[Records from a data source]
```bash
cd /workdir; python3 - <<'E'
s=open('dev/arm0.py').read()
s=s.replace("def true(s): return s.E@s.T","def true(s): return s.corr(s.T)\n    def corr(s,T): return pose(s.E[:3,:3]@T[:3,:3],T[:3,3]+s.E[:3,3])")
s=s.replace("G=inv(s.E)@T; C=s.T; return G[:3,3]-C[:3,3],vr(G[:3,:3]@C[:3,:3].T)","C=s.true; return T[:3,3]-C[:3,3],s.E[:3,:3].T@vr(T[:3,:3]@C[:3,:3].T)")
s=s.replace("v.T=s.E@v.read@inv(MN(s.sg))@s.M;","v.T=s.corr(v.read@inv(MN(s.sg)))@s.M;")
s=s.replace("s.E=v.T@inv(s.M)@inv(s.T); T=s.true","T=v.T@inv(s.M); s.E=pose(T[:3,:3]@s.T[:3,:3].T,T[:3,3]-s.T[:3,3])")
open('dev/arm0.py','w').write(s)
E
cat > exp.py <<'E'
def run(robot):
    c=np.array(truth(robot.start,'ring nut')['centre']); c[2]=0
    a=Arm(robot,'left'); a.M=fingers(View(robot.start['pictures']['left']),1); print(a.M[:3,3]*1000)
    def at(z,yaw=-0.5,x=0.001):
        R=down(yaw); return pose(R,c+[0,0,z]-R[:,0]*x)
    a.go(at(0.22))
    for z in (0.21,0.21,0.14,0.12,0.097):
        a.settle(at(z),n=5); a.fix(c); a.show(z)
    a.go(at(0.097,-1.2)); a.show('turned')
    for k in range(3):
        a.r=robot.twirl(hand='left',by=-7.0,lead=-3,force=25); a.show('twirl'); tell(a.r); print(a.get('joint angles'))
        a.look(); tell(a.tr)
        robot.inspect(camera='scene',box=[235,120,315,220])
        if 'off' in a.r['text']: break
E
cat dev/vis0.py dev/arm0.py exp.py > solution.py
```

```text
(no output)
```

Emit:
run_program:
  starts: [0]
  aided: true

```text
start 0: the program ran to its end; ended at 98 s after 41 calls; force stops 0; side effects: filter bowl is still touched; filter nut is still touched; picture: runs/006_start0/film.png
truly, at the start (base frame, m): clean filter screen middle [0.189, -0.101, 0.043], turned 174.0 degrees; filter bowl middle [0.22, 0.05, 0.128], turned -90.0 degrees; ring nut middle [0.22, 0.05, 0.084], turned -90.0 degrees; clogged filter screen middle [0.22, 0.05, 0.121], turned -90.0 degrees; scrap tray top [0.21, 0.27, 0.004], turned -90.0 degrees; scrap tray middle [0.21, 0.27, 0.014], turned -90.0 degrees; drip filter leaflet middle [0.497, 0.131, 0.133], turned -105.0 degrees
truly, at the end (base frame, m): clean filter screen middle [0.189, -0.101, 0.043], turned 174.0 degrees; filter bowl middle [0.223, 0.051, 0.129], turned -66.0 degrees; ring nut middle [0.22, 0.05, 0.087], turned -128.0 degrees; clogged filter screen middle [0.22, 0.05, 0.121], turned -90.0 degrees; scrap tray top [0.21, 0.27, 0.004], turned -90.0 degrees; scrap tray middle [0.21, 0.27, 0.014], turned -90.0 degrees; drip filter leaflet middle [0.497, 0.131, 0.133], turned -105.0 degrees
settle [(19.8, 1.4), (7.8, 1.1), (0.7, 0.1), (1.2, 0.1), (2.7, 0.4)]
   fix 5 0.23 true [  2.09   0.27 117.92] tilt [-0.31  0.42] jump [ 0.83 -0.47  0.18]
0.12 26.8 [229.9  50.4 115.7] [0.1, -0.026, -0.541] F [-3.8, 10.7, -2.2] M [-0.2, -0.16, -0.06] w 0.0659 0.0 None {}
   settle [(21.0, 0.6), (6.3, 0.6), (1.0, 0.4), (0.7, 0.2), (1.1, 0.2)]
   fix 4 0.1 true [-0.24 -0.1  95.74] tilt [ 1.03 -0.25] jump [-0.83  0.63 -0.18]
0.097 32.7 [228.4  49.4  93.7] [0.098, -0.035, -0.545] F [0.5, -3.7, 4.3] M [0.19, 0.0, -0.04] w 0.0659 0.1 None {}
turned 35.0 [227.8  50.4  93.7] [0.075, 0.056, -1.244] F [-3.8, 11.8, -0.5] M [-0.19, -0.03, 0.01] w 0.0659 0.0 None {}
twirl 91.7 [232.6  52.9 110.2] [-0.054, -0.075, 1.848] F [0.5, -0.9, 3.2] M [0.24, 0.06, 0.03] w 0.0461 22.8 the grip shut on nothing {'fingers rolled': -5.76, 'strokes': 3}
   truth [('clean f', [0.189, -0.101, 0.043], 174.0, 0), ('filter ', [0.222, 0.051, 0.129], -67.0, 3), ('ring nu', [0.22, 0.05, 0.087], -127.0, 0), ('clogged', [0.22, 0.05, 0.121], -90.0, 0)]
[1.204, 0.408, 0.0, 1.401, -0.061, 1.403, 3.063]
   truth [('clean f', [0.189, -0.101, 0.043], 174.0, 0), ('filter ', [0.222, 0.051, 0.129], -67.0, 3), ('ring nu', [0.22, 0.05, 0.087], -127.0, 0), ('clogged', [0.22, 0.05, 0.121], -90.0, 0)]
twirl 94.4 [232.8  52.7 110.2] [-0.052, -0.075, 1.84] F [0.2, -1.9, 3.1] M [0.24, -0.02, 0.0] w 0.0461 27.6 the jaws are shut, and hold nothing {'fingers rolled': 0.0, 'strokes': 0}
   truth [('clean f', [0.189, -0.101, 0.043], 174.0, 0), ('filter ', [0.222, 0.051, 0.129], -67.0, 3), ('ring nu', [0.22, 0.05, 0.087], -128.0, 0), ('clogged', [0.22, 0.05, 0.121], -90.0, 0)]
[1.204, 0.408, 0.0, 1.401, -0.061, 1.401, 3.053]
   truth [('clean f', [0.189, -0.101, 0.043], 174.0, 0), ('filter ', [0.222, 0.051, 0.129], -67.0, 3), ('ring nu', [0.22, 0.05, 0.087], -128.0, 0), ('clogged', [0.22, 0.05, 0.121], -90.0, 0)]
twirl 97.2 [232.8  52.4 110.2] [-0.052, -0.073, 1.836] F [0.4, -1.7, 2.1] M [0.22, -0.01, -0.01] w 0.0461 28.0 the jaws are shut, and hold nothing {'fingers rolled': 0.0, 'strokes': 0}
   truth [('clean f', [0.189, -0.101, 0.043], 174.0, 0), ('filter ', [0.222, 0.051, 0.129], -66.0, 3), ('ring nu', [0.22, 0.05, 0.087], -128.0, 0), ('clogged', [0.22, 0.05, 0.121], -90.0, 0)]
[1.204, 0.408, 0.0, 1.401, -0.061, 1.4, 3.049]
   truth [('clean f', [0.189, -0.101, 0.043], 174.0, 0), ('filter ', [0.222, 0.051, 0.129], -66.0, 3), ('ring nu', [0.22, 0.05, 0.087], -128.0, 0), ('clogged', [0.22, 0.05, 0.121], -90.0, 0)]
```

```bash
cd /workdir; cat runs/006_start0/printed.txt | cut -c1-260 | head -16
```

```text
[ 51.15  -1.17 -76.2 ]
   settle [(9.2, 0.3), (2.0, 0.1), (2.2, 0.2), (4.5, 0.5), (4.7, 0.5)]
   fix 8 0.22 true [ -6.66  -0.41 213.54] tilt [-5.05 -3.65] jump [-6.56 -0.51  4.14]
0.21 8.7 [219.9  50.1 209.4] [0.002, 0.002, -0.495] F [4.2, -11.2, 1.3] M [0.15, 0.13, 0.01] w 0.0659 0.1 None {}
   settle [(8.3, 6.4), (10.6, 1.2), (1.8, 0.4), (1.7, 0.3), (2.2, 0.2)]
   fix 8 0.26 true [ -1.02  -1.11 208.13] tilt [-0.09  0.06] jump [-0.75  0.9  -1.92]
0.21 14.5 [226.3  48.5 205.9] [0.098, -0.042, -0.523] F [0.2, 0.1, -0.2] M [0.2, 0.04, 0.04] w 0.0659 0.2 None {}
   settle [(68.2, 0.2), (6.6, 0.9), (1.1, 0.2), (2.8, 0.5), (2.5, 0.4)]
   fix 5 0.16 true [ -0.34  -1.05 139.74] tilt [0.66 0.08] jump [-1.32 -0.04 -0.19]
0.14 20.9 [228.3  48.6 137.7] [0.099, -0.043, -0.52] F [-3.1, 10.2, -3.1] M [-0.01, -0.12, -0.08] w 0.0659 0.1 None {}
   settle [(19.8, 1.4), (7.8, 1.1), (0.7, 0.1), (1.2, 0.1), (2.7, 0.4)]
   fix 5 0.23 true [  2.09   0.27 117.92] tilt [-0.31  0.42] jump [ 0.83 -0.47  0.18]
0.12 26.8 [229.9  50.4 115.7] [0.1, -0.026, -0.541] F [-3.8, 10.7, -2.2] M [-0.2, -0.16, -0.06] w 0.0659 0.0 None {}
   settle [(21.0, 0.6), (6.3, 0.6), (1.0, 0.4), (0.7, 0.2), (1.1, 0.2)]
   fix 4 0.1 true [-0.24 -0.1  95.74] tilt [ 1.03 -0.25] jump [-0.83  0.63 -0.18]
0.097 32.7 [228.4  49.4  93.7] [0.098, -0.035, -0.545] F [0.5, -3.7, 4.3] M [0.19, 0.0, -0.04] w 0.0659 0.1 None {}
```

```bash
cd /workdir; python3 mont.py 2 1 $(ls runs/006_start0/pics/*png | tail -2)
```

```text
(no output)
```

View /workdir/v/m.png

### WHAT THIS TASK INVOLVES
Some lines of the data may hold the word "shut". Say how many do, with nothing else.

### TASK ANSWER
3